Она поглаживала руку отца, глядя на свои пальцы, двигавшиеся вверх и вниз, не переходя за округлость плеча; затылок и волосы были на территории, куда она не решалась вторгнуться, касаясь их только взглядом, хотя ей хотелось прижаться к ним губами. Рука Шарлотты ласкала кожу, ощущая под пальцами каждую шершавинку, но допроса она не прерывала:

— У тебя не было солнечных ожогов в Италии?

Она сняла несколько шелушинок сухой кожи.

— Как всегда, вначале.

— Почему же ты не намазался маслом?

— Не додумался, — сказал он.

— И никто не додумался?

— Никто.

— Солнечные ожоги вредны для здоровья. Мама говорит, что это очень вредно.

— Она права.

— У нее есть очень хорошее масло. Я тебя намажу, когда мы пойдем загорать.

— Теперь кожа у меня уже задубела.

— И все-таки я тебя намажу. Оно очень хорошо пахнет.

— Ну, а ты, что ты делала до приезда сюда?

Он посмотрел на Эльзу, и этот взгляд, перехваченный Шарлоттой, взволновал девочку.

— Мы были в Пиренеях.

— Погода стояла хорошая?

— Да, все было отлично, отлично. Мы объедались черникой, мне нравится, что язык от нее становится синим, как у чао-чао. Мы много гуляли, играли в теннис. У меня была хорошая компания, иногда мы ходили в бассейн. Нам пришлось вернуться в Париж из-за маминой работы, потом она поехала с друзьями в Португалию, а я сюда. Она мне часто пишет, не меньше двух раз в неделю. Письма. А ты почему не писал мне?

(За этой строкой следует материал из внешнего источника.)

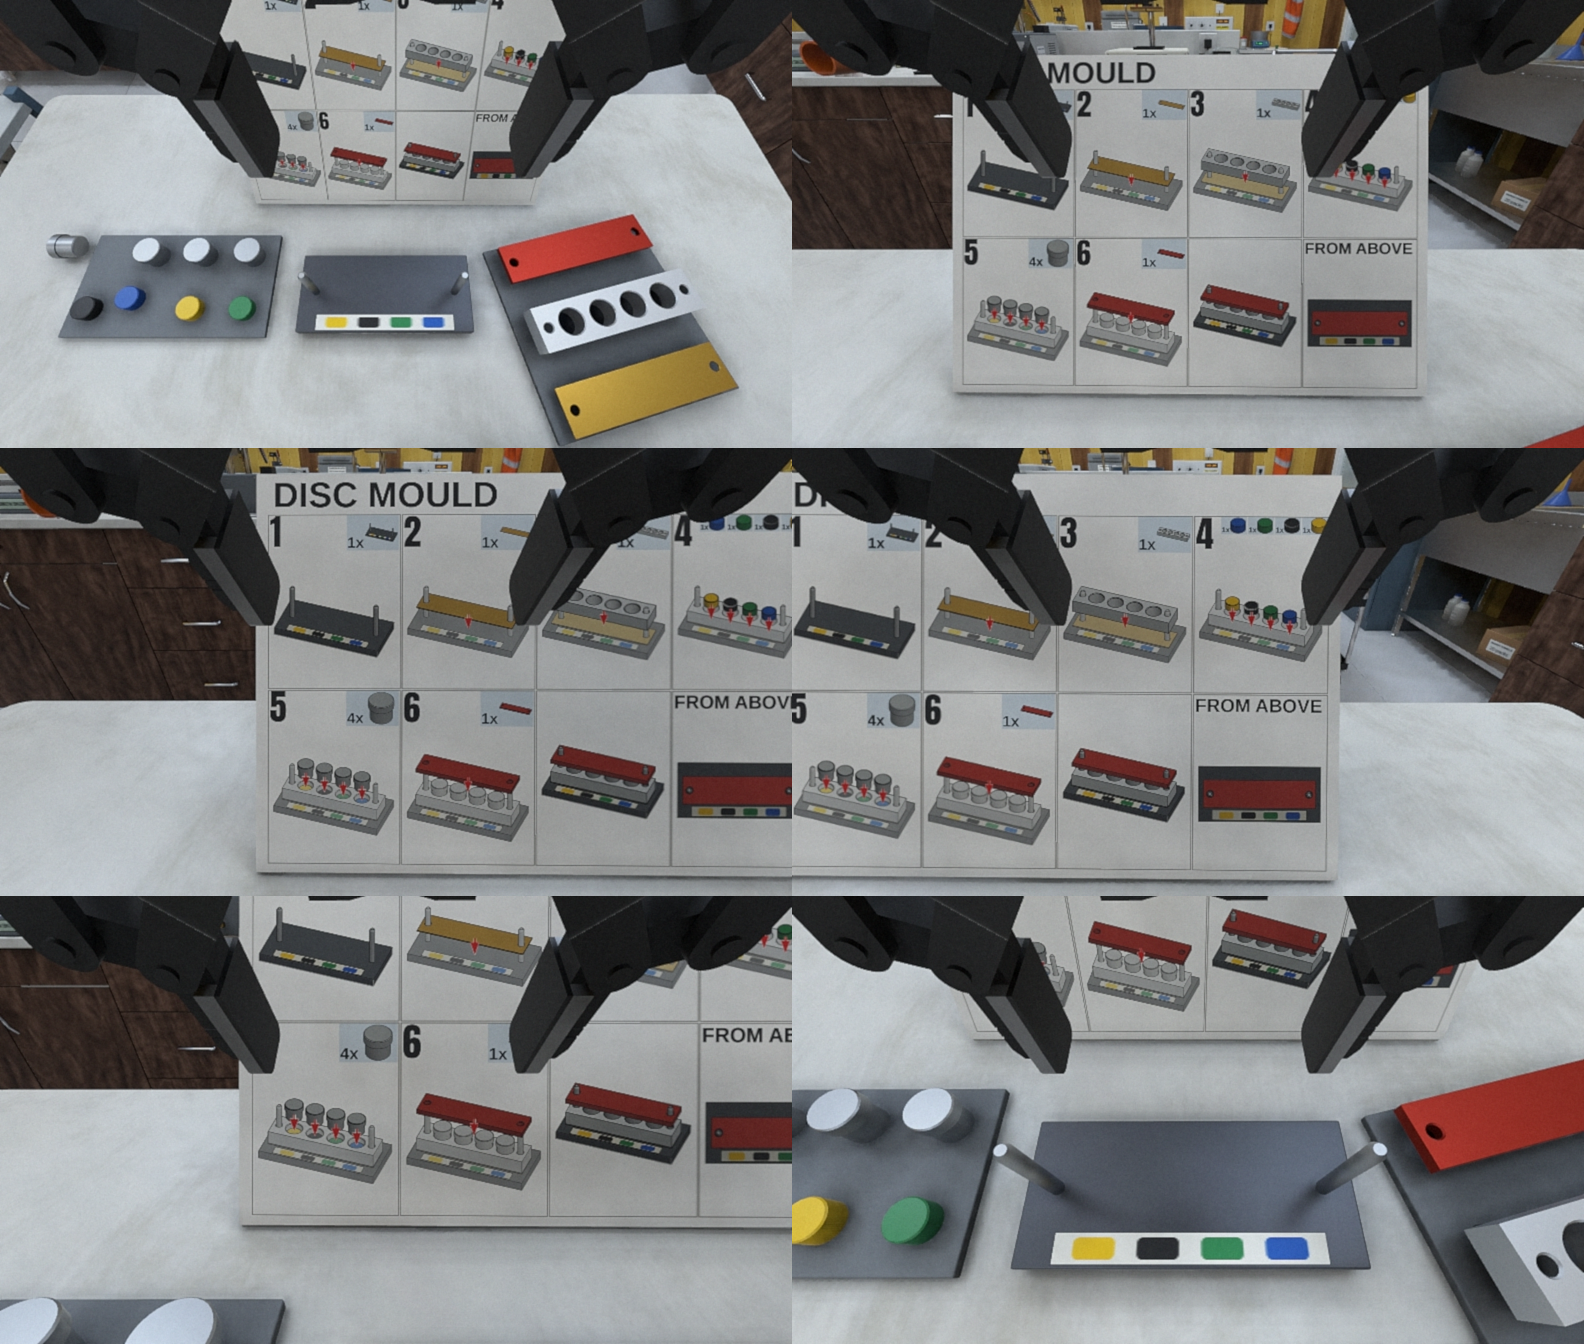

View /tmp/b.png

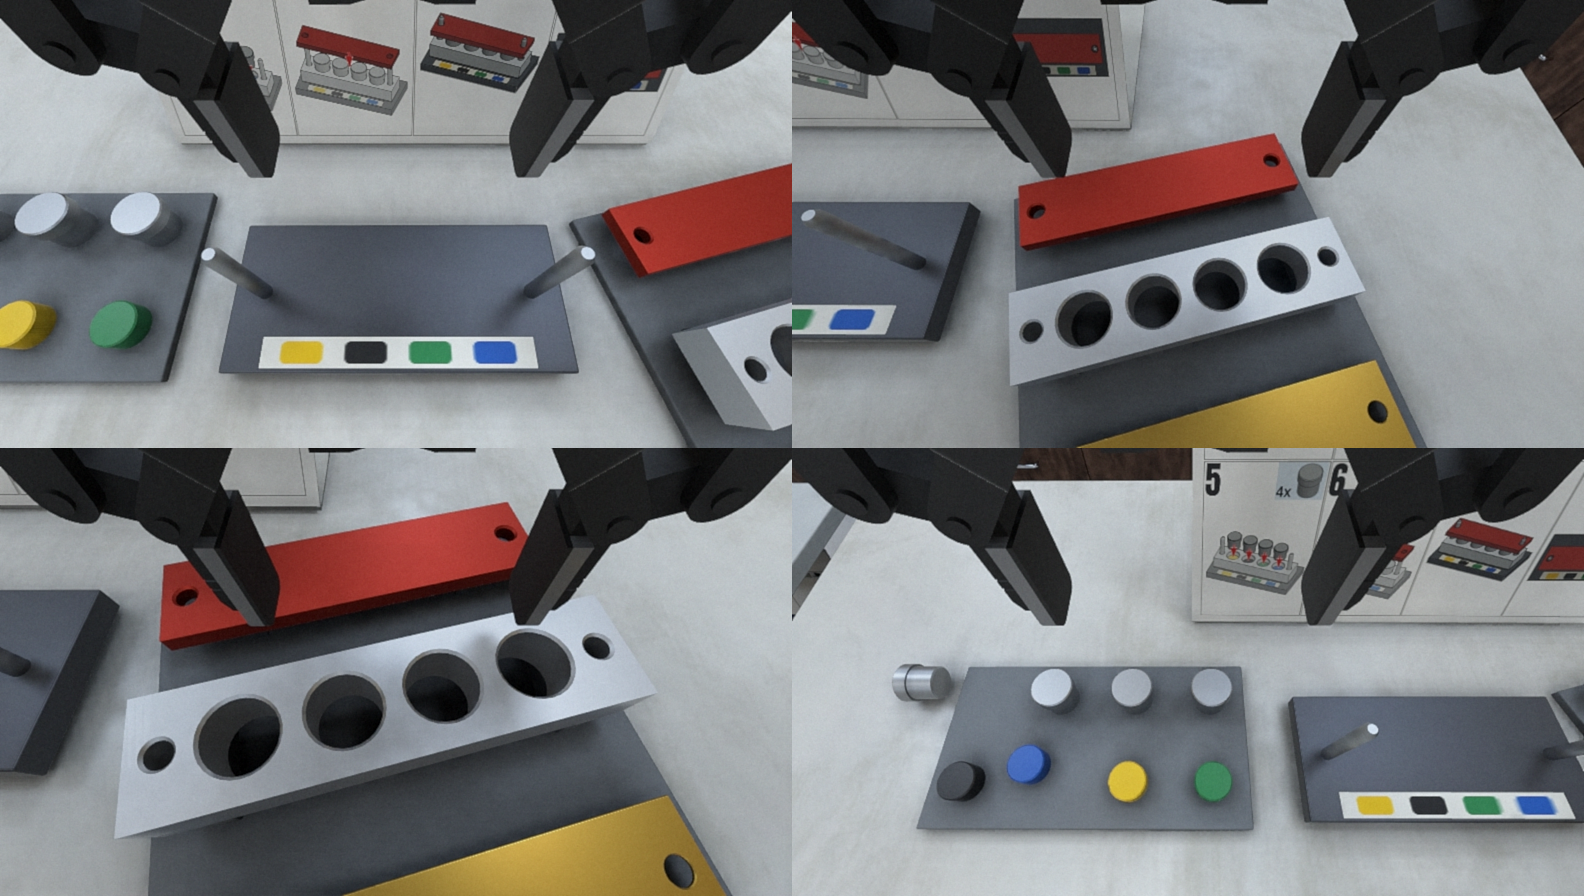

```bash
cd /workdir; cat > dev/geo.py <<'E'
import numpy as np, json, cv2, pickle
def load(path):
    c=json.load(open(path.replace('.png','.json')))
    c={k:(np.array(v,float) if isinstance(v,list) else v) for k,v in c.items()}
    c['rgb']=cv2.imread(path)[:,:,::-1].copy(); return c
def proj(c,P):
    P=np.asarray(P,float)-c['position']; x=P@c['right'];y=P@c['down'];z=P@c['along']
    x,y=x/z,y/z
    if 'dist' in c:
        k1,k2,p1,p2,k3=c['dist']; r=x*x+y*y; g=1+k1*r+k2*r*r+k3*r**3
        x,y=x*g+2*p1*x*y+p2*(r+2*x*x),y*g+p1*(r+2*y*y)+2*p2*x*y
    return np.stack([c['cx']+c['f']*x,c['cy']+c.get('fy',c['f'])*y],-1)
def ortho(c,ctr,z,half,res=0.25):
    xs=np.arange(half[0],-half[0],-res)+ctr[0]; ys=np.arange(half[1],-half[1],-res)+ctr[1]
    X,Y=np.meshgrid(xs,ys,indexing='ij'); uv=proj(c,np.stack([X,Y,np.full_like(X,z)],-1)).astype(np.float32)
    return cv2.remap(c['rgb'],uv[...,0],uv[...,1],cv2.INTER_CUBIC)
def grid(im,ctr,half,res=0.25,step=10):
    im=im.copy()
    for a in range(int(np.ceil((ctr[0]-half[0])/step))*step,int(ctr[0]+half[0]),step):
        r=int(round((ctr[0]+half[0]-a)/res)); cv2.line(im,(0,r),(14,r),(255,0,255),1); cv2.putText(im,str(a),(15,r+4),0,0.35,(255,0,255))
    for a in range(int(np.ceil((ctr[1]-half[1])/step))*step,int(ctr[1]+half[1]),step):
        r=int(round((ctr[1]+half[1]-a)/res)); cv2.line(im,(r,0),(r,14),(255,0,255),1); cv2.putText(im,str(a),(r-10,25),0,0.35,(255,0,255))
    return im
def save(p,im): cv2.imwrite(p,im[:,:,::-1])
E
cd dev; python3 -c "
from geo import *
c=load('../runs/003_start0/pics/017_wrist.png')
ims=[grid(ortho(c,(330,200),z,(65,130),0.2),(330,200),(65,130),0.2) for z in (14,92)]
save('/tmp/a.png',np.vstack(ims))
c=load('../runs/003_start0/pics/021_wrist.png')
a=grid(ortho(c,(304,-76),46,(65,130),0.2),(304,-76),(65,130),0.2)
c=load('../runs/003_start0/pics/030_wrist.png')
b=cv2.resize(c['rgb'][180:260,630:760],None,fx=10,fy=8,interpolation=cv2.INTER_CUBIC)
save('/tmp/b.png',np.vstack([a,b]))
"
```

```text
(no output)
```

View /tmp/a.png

— Ты сама знаешь, я не умею писать, зато я звоню тебе.

— Ну, ты долго не звонил…

— Не очень долго, недели три, не больше.

— Ты считаешь, это не долго?

— Летом линии перегружены, очень трудно…

Она повторила шепотом, сама не зная, хочется ли ей, чтоб ее услышали:

— Ничего себе не долго — три недели! — И начала: — Вы, мужчины…

— Ну, ну, поосторожней, а то я тебе перечислю все недостатки, приписываемые женщинам.

Она поднялась и пошла погладить Медора.

— Знаешь, он слепой, он очень, очень старый и теперь скоро умрет.

Бернар позвал:

— Медор!

Пес не шелохнулся, уши у него были опущены.

— Он тебя не видит и уже не узнает твоего голоса.

— Да, — сказал Бернар, — он и вправду совсем одряхлел.

— Как когда, — сказала Эльза. — Он плохо переносит жару, и лапы у него болят.

— Знаешь, — вмешалась Шарлотта, — остья овсюга забиваются ему в уши и в лапы.

— Здесь жарче, чем в Италии, — сказал он.

— Все лето такое, — сказала Эльза, — а ведь уже начало сентября. Ты ночью не попал в грозу? Теперь сразу начнется осень…

Она не договорила и рассмеялась, потом вдруг встала из-за стола и направилась к лесу.

— Ты сколько здесь еще пробудешь? — спросил Бернар.

— Пока мама не вернется из Португалии. Эльза посадит меня в поезд… во всяком случае, я должна быть к началу занятий, осталось недолго, всего несколько дней.

Он всегда появлялся только проездом, и Шарлотта не спросила, надолго ли он. Все равно ответит уклончиво, оставляя за собой возможность отступления. Утром она увидит, как он поднимает капот машины, проверяет уровень масла, заливает в бак воду, и поймет, что час или два спустя он с нею расстанется.